Stan Lee Media (not associated with Stan Lee) has been handed another big defeat in court, as a Pennsylvania judge has determined the company cannot make a claim that it owns the rights to Spider-Man.
Stan Lee Media (SLMI) has been engaged in almost constant litigation, trying to claim the rights to Marvel superheroes, since they went bankrupt a decade ago. It claims that Lee assigned the copyrights to characters he created or co-created at Marvel to them along with a number of other characters when he joined the company in 1998. Courts have consistently disagreed with that interpretation of SLMI's deal with Lee, in part because they made no attempt to exercise rights over those characters until years after the company started to fall apart, in spite of a number of companies making comics, movies and other merchandise utilizing the intellectual property they now claim to own.
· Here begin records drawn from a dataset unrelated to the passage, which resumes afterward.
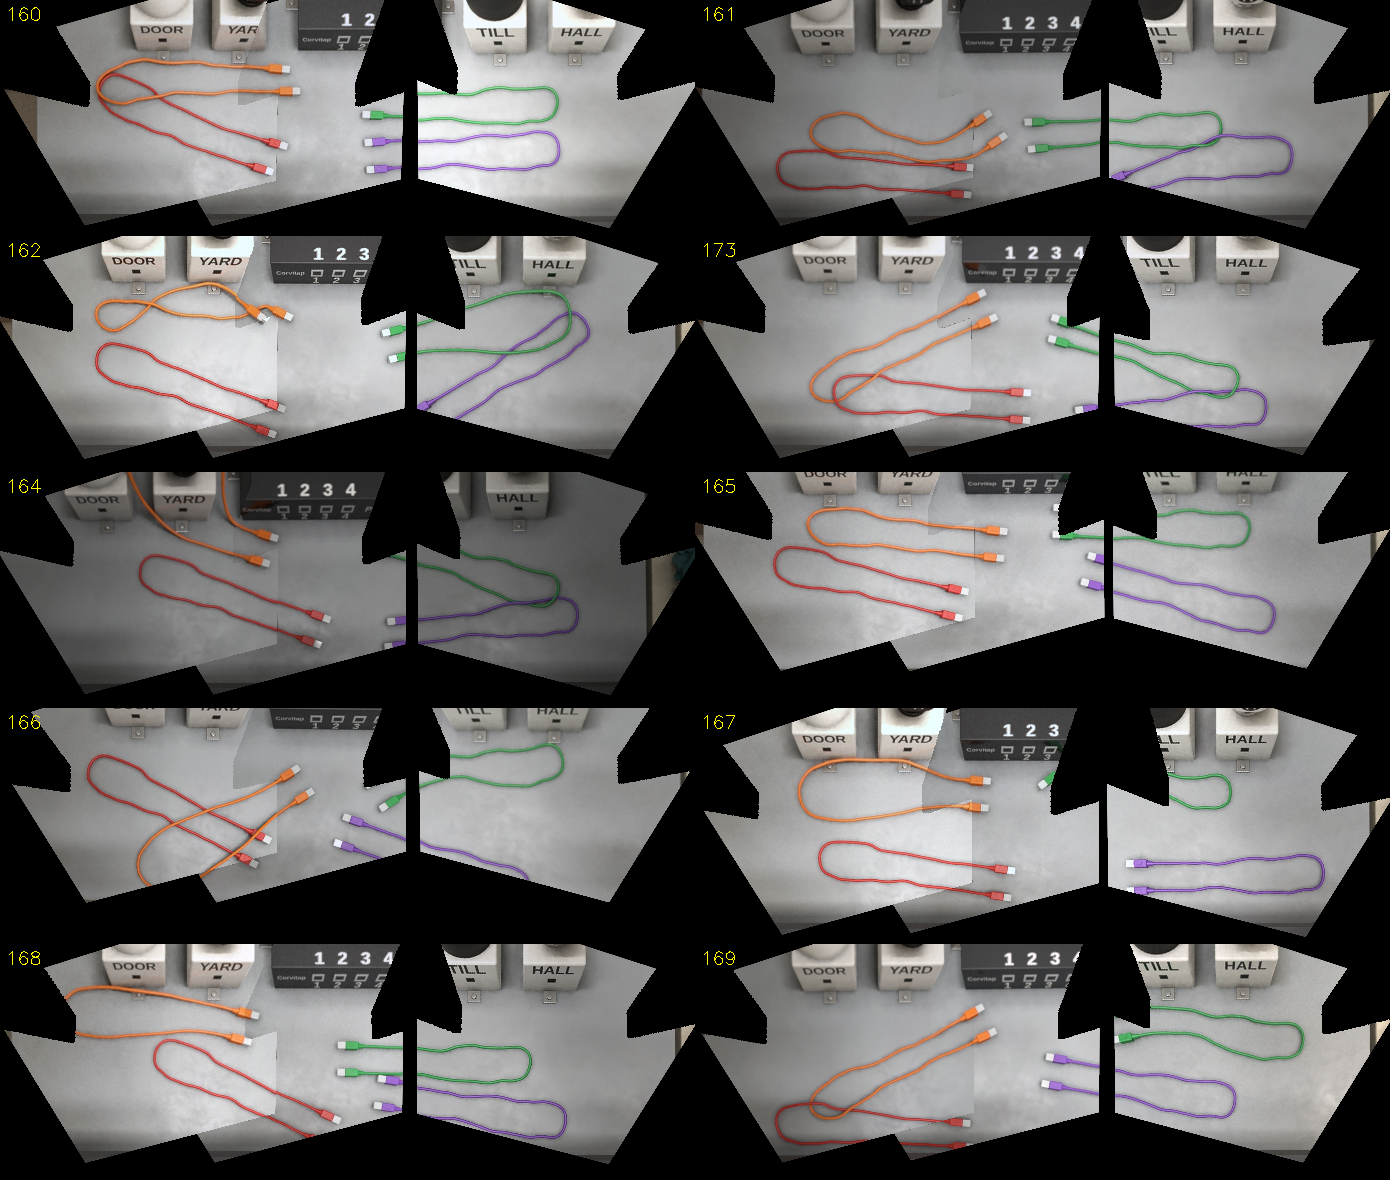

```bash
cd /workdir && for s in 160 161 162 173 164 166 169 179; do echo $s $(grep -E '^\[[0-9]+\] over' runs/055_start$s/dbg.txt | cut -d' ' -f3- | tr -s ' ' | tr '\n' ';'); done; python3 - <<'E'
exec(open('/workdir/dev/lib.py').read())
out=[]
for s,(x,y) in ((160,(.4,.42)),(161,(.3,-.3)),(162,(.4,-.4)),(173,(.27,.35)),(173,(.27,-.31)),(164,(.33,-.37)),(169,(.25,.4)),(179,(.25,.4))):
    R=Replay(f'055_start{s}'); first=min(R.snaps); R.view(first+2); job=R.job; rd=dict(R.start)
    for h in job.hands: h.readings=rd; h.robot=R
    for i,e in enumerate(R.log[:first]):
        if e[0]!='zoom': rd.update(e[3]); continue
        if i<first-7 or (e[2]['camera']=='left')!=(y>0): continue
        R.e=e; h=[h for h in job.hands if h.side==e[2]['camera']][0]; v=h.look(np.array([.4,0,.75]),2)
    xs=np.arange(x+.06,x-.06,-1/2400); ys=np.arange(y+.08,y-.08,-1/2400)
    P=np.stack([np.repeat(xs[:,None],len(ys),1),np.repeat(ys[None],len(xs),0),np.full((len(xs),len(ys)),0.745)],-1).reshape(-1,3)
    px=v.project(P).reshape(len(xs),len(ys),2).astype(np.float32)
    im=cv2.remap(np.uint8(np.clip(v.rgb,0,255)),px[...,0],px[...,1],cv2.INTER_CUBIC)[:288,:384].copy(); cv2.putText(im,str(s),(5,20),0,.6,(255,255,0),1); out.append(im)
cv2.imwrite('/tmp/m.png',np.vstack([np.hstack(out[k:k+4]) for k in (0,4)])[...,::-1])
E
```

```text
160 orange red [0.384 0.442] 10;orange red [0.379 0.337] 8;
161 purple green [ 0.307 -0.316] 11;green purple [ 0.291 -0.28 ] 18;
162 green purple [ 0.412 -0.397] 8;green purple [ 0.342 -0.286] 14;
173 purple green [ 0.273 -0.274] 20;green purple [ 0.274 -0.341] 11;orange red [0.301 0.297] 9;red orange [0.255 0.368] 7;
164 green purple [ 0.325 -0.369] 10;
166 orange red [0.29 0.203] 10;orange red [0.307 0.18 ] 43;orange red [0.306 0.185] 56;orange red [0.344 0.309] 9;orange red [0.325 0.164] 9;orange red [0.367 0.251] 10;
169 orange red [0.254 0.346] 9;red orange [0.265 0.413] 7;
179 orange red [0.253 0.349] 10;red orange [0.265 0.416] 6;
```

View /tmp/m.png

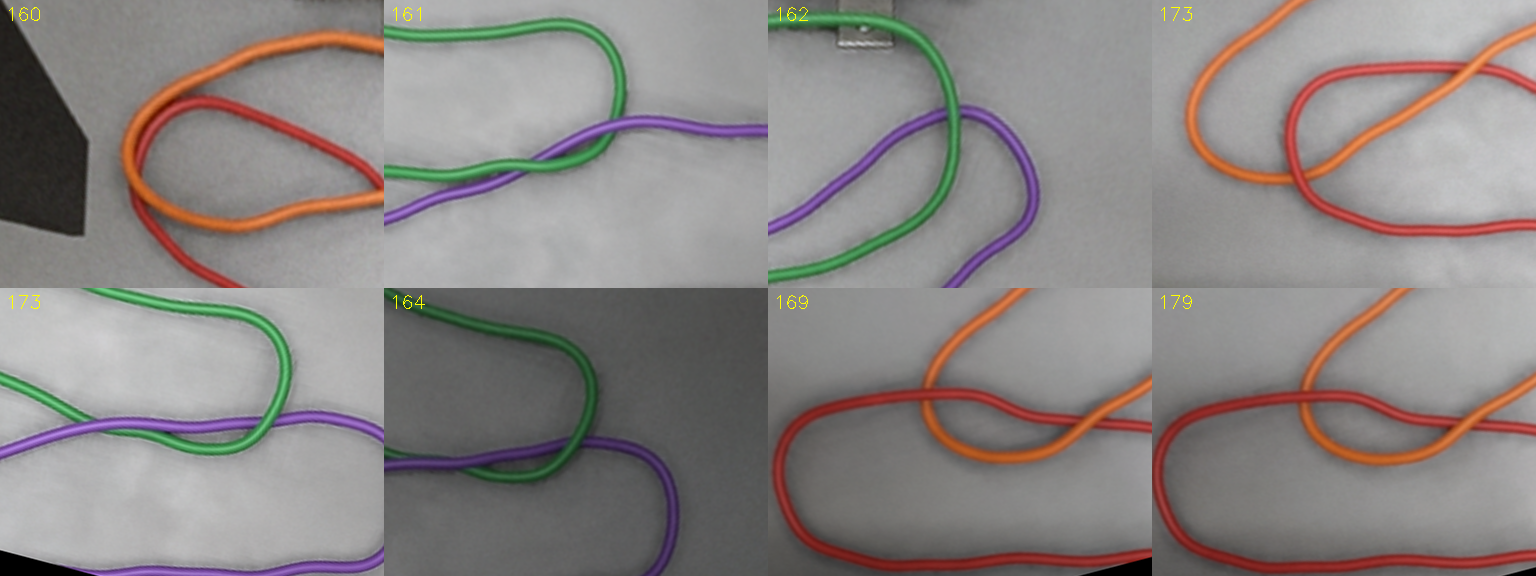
On Wednesday, the 9th Circuit Court of Appeals refused to revive SLMI's lawsuit against Stan Lee himself, which they had previously lost but were appealing, calling it "simply implausible."
The Pennsylvania case was somewhat different; whereas cases SLMI have launched against Marvel and Lee have claimed that they owned the characters and sought damages, the Pennsylvania case was launched by Marvel against an unrelated third party. American Music Theatre had been using Spider-Man characters and songs from the Broadway musical Spider-Man: Turn Off the Dark in an allegedly-unauthorized fashion. SLMI stepped in, offering AMT a license to use the material, claiming ownership over the franchise. Their deal included a retoactive release to absolve them of offenses Marvel was already litigating.
This new ruling, though, says SLMI had no right to do so, and bars them from participation in Marvel's case against AMT.
"These issues have previously been addressed in one form or another by multiple courts around the country," wrote the judge in a ruling you can read at The Hollywood Reporter if reading legal papers is your thing.0comments
Even Lee's rights to sign the characters over, if he had done so (he claims to never have had that intent), would be in question since creators' rights conflicts in comics almost always break for the corporation in the courts. Rare exceptions generally result in protracted legal battles, and/or settlements like the one recently reached by the Estate of Jack Kirby.
The ruling also presumably has the effect of dismissing the counterclaim brought against Marvel by SLMI and AMT, which asserted SLMI's ownership, although it's possible there is another element to it that isn't immediately evident.